By Michelle Nichols
UNITED NATIONS (Reuters) - The U.N. Security Council demanded on Thursday that Sudan and South Sudan stop border clashes which it said threatened to return the east African neighbors to a full-scale war.
A statement from the 15-nation body also insisted that Khartoum stop air strikes and Juba withdraw troops from a vital oil field.
Fighting along the ill-defined border between the former civil-war foes has led to a standoff over Sudan's Heglig oil field after it was seized on Tuesday by troops from South Sudan, which declared independence last year.
Distrust runs deeps between the neighbors, who are at loggerheads over the position of their border, how much the landlocked south should pay to transport its oil through Sudan, and the division of national debt, amongst other issues.
"The recent violence threatens to return both countries to full-scale war and the period of tragic loss of life and suffering, destroyed infrastructure, and economic devastation, which they have worked so hard and long to overcome," a statement from the Security Council said.
"The Security Council demands a complete, immediate, and unconditional: end to all fighting; withdrawal of (South Sudan's Army) from Heglig; end to (Sudanese Armed Forces) aerial bombardments; end to repeated incidents of cross-border violence between Sudan and South Sudan; and an end to support by both sides to proxies in the other country," it said.
The Council demanded that both countries redeploy their forces 6 miles outside a north/south borderline determined in 1956 and take immediate steps to establish a safe demilitarized border zone.
It termed the situation a "serious threat to international peace and security" and warned it would take further steps as necessary, but gave no details on what those might include.

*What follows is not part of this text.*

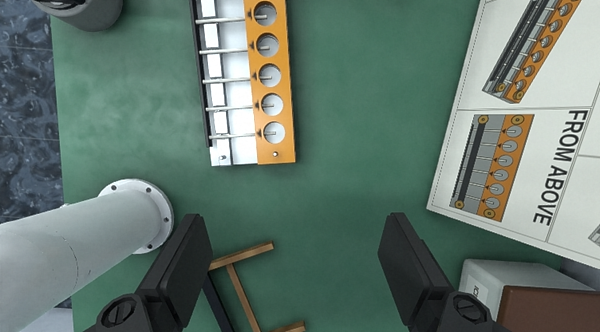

South Sudan has accused Sudan of launching air strikes on some of its major oilfields. Sudan has denied launching air strikes but said its ground forces had attacked southern artillery positions that had fired on the north.
Sudan's U.N. Ambassador Daffa-Alla Elhag Ali Osman said South Sudan must heed to the U.N. call.
"If they don't ... we will reserve our right to exercise the right of self-defense and we will chase them out," he told reporters. "Not only that we will hit deep inside the south."
Osman described claims of aerial bombardments of South Sudan by Sudan as "fiction."
South Sudan seceded from Sudan in July, six months after a referendum agreed under a 2005 peace deal that ended decades of civil war that killed more than 2 million people.